Molecular Dynamics on a Model for Nascent High-Density Lipoprotein: Role of Salt Bridges

Abstract

The results of an all-atom molecular dynamics simulation on a discoidal complex made of 1-palmitoyl-2-oleoyl- sn-glycero-3-phosphocholine (POPC) and a synthetic α-helical 18-mer peptide with an apolipoprotein-like charge distribution are presented. The system consists of 12 acetyl-18A-amide (Ac-18A-NH 2) (Anantharamaiah et al., 1985. J. Biol. Chem. 260:10248–10255) molecules and 20 molecules of POPC in a bilayer, 10 in each leaflet, solvated in a sphere of water for a total of 28,522 atoms. The peptide molecules are oriented with their long axes normal to the bilayer (the “picket fence” orientation). This system is analogous to complexes formed in nascent high-density lipoprotein and to Ac-18A-NH 2/phospholipid complexes observed experimentally. The simulation extended over 700 ps, with the last 493 ps used for analysis.
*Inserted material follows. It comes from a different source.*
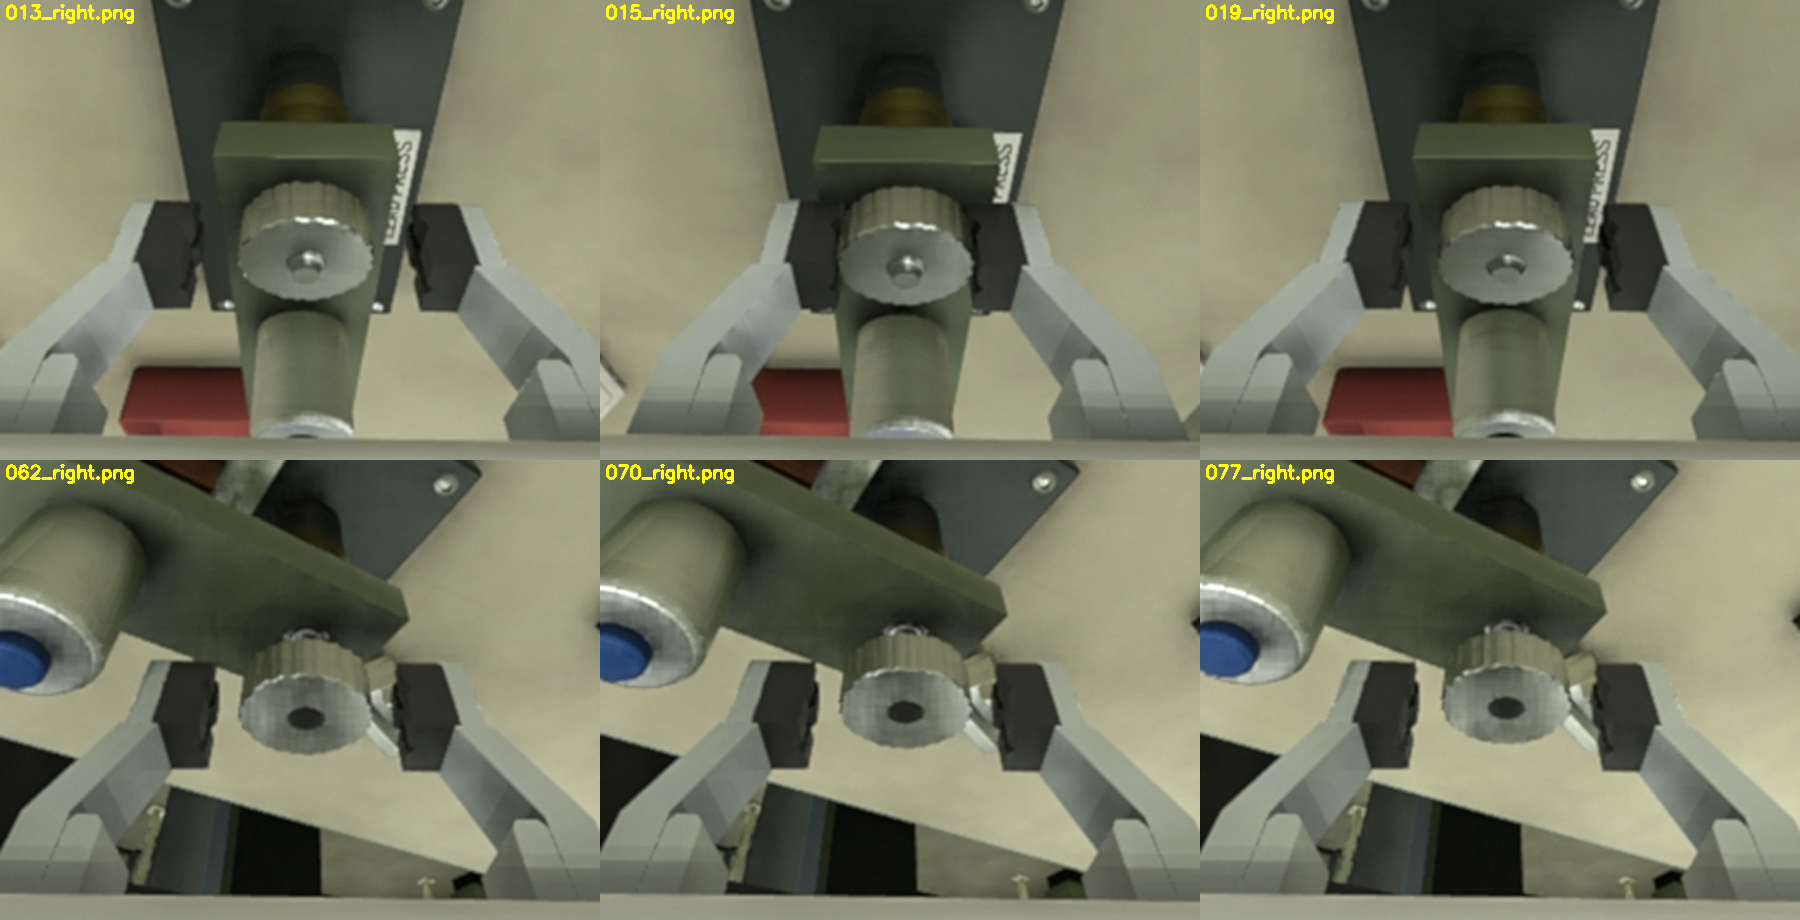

The symmetry of this system allows for averaging over different helices to improve sampling, while maintaining explicit all-atom representation of all peptides. The complex is stable on the simulated time scale. Several possible salt bridges between and within helices were studied. A few salt bridge formations and disruptions were observed. Salt bridges provide specificity in interhelical interactions.